IN Brief:
- Cainiao is opening a 26,000m² fulfilment centre in the Netherlands under a 10-year lease.
- The site will deploy more than 100 self-developed climbing robots for storage and retrieval.
- The facility strengthens Cainiao’s European B2B, B2C, and cross-border fulfilment network.
Cainiao is opening a 26,000m² fulfilment centre in the Netherlands, strengthening its European warehouse network with robotic storage and retrieval technology.
The facility has been secured under a 10-year lease and will support both B2B distribution and B2C order fulfilment. Its location provides access to the Port of Rotterdam and inland European transport links, giving Cainiao a stronger base for cross-border ecommerce and local fulfilment flows.
More than 100 self-developed climbing robots will be deployed at the site. The technology combines floor movement with vertical climbing and tote retrieval, allowing robots to move through warehouse aisles and climb racking to store or retrieve bins.
Cainiao has developed the technology through its ZeeBot platform, a rack-climbing robot designed to bridge the movement between horizontal warehouse transport and vertical storage. The system is intended to improve productivity, storage density, and deployment flexibility in fulfilment operations.
The Dutch centre follows wider plans to build a global network of robotic warehouses across Europe and the US. Cross-border ecommerce logistics is moving away from long, centralised export chains and towards inventory positioned closer to demand, where operators can reduce parcel lead times and absorb local market variation.
The Netherlands continues to attract European fulfilment investment because of its port access, airport connectivity, dense road network, and proximity to major consumer markets.
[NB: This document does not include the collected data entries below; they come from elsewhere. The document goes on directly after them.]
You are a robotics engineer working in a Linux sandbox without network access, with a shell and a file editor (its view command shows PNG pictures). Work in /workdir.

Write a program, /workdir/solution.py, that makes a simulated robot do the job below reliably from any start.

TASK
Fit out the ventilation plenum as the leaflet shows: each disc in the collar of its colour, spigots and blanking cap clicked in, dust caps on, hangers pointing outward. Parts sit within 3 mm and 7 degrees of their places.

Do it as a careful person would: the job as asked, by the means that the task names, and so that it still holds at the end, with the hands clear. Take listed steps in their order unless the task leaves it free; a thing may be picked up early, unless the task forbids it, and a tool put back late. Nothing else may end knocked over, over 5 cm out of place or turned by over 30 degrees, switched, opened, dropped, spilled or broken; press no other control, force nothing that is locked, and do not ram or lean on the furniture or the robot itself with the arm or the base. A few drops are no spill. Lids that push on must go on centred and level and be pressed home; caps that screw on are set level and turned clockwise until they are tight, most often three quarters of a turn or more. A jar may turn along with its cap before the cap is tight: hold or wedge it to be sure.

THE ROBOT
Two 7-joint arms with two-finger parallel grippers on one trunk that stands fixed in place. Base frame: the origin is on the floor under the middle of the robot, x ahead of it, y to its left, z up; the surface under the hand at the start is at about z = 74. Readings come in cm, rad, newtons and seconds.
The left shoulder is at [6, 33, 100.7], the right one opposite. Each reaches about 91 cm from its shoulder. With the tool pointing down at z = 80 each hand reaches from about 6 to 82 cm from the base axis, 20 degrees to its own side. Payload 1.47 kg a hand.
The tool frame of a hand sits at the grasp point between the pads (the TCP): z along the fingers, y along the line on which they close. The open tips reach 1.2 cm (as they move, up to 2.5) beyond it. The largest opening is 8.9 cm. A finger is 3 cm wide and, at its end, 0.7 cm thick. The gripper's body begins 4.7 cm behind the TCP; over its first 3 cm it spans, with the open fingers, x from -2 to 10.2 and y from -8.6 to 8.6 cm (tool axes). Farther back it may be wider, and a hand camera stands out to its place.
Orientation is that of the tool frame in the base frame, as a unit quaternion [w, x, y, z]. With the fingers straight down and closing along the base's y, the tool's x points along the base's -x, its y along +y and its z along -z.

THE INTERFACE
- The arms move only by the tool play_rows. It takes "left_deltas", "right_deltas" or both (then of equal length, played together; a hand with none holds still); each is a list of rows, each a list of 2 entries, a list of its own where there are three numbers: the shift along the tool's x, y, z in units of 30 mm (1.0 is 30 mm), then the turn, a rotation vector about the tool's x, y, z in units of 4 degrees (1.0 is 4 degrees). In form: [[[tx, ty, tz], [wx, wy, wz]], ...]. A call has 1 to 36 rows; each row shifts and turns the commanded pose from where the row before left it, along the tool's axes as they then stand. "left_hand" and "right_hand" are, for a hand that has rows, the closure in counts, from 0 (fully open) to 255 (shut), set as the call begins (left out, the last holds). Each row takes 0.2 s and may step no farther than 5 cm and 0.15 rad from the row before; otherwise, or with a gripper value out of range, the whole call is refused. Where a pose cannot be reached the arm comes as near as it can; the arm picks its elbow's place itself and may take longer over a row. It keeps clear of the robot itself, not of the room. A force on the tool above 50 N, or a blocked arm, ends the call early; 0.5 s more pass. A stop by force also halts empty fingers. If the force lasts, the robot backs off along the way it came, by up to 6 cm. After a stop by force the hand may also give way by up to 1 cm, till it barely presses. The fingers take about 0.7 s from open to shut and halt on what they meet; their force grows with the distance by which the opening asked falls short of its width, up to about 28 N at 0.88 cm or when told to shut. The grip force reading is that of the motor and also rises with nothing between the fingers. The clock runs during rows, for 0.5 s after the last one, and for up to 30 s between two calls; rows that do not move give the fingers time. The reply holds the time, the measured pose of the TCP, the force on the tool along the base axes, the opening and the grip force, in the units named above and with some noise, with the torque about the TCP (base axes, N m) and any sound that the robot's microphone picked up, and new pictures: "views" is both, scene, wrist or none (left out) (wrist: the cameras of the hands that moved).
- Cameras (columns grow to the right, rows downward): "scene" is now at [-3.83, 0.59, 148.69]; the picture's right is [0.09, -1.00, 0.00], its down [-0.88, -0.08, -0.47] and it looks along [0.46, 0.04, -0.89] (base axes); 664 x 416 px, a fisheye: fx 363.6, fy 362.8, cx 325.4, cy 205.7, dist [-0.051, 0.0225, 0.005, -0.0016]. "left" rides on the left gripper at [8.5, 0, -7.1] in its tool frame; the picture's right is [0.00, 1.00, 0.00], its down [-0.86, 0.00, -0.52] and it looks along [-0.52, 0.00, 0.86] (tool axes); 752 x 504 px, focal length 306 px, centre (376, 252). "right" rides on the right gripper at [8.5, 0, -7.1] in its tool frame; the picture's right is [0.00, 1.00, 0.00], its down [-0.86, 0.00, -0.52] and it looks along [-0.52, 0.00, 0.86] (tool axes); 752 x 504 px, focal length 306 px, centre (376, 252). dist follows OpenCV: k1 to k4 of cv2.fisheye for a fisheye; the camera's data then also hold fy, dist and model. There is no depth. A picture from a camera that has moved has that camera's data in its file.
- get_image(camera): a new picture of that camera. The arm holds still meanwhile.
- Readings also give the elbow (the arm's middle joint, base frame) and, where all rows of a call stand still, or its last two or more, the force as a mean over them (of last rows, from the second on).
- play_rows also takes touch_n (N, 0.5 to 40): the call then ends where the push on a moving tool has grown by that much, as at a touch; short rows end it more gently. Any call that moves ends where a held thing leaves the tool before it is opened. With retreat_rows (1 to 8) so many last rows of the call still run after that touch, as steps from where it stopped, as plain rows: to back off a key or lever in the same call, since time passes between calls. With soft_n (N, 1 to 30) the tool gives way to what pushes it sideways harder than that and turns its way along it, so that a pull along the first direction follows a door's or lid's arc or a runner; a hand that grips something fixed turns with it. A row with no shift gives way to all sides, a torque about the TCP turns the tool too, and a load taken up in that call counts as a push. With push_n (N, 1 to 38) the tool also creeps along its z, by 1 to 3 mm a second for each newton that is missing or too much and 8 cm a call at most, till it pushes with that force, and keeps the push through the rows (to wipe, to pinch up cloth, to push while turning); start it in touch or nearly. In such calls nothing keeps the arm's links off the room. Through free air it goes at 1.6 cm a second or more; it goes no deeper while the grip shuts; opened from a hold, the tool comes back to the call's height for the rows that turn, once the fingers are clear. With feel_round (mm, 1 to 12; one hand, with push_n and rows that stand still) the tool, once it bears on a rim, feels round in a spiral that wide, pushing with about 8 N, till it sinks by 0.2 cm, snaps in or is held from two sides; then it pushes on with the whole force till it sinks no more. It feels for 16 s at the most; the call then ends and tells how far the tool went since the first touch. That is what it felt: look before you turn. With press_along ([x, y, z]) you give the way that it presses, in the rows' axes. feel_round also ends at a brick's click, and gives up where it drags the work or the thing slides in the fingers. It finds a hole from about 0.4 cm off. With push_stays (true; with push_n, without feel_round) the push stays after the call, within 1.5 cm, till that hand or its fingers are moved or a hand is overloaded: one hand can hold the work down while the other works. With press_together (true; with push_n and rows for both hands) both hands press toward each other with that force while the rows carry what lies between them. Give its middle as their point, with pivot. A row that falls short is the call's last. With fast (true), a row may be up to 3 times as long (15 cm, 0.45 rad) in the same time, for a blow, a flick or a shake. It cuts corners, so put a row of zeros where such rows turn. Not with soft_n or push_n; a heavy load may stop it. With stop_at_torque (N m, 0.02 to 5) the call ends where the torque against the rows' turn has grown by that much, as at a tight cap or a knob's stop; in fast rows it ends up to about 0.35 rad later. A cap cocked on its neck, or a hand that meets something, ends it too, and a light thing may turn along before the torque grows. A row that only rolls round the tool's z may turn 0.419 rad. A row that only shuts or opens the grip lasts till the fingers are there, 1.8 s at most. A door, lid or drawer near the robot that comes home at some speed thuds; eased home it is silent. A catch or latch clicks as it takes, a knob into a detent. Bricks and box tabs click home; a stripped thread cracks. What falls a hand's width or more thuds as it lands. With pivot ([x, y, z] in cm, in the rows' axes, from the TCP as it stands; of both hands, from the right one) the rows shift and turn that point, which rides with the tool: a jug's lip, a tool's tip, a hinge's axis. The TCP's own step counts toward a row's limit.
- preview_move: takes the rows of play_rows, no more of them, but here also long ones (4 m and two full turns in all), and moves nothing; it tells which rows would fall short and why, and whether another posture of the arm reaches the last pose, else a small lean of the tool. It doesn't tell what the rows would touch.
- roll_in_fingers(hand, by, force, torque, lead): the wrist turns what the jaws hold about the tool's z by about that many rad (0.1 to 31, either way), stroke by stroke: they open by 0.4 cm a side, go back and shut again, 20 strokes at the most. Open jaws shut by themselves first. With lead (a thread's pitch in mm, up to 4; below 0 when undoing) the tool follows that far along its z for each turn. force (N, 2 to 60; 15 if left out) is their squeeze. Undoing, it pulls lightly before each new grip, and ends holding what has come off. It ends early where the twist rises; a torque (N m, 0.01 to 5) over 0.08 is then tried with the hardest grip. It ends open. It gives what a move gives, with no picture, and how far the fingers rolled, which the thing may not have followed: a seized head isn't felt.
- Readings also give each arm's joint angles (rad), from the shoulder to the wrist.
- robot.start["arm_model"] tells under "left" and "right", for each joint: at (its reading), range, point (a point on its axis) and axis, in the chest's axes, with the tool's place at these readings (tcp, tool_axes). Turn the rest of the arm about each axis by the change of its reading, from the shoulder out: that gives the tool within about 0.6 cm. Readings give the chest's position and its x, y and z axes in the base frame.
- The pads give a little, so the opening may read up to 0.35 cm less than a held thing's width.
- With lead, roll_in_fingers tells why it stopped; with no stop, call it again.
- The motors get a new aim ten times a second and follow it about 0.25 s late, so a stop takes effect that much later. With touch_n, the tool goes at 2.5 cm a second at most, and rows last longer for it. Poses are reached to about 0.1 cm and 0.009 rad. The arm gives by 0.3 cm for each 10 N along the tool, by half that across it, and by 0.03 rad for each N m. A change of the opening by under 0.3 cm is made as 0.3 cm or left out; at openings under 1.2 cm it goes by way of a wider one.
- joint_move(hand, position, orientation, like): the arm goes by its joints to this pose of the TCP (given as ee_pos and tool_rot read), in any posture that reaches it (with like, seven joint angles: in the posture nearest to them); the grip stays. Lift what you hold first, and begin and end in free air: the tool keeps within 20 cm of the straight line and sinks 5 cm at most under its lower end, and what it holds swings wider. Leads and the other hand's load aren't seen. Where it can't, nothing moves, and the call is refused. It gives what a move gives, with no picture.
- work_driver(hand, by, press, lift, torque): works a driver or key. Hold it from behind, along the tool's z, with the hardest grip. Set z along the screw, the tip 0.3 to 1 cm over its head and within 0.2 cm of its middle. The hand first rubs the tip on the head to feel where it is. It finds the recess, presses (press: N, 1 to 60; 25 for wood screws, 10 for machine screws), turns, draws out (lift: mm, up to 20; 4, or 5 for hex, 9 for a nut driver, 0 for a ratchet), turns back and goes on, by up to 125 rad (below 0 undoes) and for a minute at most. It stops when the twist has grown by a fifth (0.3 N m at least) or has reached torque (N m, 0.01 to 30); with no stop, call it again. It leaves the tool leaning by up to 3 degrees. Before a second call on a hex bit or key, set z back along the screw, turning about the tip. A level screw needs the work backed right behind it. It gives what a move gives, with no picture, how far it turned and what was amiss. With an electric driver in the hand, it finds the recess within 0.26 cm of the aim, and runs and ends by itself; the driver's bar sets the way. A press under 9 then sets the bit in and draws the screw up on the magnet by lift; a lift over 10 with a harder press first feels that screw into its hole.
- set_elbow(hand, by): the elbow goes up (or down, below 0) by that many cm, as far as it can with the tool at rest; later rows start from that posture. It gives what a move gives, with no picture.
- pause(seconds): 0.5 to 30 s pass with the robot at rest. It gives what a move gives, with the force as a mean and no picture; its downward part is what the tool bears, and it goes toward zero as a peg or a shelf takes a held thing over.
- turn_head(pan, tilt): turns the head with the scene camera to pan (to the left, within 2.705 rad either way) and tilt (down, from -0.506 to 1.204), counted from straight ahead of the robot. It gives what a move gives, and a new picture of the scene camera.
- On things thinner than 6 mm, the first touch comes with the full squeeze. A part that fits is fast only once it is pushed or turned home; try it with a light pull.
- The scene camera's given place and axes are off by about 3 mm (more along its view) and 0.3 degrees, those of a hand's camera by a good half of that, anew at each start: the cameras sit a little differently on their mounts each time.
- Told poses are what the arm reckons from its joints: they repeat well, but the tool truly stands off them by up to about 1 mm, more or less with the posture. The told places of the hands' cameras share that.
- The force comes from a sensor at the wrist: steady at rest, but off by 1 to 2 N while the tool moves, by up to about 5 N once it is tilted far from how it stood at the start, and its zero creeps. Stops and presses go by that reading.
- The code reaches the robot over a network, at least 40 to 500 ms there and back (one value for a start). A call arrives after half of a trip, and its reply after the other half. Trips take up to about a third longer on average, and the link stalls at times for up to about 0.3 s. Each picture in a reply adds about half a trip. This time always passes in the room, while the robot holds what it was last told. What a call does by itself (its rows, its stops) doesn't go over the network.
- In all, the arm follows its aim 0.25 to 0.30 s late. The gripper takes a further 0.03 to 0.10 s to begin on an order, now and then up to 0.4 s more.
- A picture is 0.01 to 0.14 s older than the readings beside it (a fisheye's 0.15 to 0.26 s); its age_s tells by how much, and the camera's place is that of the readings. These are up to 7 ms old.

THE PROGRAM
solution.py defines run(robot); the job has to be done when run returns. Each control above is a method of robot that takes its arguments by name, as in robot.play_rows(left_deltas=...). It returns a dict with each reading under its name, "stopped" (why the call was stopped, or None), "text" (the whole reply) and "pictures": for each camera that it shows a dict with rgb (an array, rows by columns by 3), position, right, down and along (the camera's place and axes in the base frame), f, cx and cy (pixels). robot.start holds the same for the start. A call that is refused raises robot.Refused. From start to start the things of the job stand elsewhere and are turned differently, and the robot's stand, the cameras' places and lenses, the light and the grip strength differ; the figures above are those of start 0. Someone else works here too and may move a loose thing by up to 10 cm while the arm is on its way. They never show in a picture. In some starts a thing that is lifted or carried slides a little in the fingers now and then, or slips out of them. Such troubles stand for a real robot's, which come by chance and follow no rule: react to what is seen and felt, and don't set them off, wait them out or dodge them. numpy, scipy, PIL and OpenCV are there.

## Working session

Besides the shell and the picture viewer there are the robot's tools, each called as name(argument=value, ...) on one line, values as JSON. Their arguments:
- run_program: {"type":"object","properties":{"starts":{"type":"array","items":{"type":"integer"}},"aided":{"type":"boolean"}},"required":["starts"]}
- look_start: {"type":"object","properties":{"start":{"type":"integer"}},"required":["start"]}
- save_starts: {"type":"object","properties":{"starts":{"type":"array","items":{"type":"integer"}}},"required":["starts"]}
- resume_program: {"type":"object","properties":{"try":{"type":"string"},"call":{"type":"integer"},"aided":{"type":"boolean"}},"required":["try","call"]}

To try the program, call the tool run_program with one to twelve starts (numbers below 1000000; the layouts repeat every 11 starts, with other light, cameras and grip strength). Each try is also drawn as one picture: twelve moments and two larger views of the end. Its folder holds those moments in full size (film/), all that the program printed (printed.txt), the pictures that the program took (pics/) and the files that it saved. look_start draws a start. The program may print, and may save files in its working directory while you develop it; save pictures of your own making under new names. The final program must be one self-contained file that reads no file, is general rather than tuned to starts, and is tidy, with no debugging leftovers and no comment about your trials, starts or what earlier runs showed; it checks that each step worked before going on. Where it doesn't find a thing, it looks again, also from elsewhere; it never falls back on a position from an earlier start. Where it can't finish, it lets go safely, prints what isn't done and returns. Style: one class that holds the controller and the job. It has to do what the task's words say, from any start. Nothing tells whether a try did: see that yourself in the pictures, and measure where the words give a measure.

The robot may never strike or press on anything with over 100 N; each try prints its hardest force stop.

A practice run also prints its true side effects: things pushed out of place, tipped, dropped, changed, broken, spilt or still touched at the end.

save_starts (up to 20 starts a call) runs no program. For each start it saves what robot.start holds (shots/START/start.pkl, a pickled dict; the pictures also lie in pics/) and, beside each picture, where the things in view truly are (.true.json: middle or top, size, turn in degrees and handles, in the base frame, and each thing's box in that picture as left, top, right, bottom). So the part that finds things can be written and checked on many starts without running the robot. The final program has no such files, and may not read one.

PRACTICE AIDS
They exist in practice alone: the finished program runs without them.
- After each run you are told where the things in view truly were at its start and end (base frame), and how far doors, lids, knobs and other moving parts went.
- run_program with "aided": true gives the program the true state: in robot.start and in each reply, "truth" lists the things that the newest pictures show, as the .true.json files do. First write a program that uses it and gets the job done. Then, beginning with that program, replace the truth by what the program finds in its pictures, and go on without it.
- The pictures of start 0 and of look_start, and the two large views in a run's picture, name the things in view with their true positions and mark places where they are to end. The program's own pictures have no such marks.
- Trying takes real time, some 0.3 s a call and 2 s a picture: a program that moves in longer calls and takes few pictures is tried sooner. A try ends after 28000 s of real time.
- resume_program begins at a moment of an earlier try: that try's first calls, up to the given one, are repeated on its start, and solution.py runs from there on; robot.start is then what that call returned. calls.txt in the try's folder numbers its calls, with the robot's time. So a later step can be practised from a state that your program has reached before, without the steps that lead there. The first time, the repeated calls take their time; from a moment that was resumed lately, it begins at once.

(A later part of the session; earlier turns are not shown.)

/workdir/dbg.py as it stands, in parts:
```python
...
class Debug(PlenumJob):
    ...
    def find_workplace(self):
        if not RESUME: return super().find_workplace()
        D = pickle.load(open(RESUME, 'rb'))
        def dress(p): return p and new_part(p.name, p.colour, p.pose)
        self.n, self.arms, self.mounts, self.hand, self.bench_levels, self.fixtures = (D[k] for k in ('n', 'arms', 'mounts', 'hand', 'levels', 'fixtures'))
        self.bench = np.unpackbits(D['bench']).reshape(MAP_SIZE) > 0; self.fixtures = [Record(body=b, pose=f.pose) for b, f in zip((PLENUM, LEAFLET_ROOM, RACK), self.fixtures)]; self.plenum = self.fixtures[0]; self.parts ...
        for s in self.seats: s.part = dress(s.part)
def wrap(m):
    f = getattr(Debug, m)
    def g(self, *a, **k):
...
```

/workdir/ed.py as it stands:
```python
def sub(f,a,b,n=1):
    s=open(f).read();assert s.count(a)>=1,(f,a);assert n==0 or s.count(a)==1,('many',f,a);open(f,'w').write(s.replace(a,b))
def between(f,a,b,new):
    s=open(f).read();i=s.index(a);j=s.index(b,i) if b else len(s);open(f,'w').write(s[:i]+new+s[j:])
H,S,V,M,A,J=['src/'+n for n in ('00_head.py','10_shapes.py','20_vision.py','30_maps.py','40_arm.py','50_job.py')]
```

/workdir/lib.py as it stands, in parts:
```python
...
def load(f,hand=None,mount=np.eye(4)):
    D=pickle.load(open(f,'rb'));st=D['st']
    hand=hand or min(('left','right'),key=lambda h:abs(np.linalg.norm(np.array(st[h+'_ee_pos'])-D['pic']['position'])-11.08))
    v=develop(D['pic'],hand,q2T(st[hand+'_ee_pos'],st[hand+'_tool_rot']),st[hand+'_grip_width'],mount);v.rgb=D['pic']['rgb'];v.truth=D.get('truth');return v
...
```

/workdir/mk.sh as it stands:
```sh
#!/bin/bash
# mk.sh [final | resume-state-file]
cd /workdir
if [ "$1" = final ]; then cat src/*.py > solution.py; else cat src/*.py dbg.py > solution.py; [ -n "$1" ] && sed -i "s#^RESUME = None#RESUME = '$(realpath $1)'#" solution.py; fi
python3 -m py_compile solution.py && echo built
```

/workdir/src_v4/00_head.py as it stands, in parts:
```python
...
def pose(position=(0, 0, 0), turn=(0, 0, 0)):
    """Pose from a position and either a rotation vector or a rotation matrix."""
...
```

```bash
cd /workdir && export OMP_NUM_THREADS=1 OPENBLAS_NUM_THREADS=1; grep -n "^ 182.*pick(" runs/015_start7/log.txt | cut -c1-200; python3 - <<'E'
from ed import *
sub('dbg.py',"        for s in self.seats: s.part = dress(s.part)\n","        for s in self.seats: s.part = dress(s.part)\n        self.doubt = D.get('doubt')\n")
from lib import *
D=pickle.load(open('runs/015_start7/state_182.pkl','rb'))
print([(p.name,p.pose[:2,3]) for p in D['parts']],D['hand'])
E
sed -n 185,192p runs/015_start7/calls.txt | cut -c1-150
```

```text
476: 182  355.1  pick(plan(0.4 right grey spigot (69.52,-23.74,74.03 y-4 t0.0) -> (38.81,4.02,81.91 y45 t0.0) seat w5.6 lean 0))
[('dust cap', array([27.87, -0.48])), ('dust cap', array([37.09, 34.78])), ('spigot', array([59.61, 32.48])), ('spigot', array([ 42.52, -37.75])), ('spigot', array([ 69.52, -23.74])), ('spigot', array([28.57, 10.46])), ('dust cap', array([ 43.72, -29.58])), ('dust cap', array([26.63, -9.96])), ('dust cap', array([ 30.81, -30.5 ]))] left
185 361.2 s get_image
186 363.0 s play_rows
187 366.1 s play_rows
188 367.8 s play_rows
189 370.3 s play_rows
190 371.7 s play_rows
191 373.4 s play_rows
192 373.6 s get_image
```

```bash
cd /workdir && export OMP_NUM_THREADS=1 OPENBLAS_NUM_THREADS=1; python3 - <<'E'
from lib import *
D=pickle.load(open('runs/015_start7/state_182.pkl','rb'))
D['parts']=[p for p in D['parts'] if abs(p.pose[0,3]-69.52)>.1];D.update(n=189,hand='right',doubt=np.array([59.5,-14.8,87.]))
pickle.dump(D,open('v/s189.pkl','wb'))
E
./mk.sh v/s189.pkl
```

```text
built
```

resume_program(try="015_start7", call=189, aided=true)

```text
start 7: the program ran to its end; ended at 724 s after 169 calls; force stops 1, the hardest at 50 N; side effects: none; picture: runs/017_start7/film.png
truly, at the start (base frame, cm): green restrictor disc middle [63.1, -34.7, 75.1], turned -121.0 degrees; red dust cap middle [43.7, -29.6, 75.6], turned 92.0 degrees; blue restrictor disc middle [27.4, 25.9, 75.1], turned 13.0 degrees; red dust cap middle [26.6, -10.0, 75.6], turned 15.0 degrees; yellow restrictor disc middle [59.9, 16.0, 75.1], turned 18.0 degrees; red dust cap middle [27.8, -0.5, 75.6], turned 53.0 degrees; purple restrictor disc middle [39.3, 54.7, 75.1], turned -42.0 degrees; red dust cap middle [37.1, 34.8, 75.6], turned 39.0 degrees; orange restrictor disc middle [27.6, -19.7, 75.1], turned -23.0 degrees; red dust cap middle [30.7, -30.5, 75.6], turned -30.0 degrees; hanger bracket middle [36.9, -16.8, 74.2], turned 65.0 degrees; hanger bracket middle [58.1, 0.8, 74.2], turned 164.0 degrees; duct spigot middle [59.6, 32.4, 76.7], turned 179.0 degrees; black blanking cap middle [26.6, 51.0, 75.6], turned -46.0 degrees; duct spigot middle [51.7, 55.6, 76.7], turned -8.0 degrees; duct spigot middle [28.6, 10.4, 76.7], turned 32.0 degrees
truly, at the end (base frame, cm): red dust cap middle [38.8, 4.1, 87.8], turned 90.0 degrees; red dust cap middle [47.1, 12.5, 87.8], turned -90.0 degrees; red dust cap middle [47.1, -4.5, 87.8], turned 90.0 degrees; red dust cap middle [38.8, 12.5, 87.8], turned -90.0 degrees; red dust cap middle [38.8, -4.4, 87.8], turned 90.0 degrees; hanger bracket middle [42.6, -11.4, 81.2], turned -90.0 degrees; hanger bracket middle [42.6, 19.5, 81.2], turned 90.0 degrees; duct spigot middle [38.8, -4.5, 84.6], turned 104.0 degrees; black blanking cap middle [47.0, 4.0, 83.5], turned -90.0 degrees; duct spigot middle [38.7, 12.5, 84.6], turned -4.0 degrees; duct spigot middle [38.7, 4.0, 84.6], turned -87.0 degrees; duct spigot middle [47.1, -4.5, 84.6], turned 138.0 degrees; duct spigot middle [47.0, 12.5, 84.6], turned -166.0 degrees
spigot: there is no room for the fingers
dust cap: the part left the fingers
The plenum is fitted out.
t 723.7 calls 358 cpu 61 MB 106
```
Rotterdam gives Cainiao an inbound gateway, while the wider Benelux logistics corridor provides access to Germany, France, and other high-volume ecommerce destinations.
Storage density has become one of the defining constraints in ecommerce fulfilment. Operators need wider SKU availability close to consumers, but land, labour, and building costs make conventional expansion expensive. Robotic systems that improve vertical utilisation can increase usable capacity without requiring the same increase in floor area.
The Dutch automation cluster is already deepening, with DSV deploying around 100 Exotec robots at its Venlo hub. Cainiao’s investment adds to a broader concentration of robotic fulfilment activity in the Netherlands, where pan-European distribution, ecommerce, and cross-border stockholding all support the business case for automation.
Robotic storage systems still depend on disciplined warehouse foundations. Inventory data, inbound accuracy, replenishment logic, exception management, and carrier handover all need to be stable, because automation accelerates both good and bad processes. If stock data is unreliable or outbound transport cannot absorb faster picking, the bottleneck simply shifts to another part of the chain.
The balance between B2B and B2C activity will also be important. B2B flows often demand carton, pallet, or store-replenishment logic, while B2C fulfilment is shaped by parcel speed, returns, and order-level accuracy. Running both through one facility requires careful system design, labour planning, and storage configuration.
Cainiao’s Dutch site gives the company a stronger European platform for sellers that need stock inside the region rather than relying on direct parcel movements from Asia. As customs rules, airfreight costs, and consumer delivery expectations continue to put pressure on cross-border models, overseas fulfilment nodes are becoming more central to ecommerce strategy.
The project combines two major shifts in logistics: regional inventory positioning and warehouse robotics. The winners in cross-border fulfilment will be those able to place stock closer to demand while maintaining enough automation and system control to handle volatile order profiles without inflating operating costs.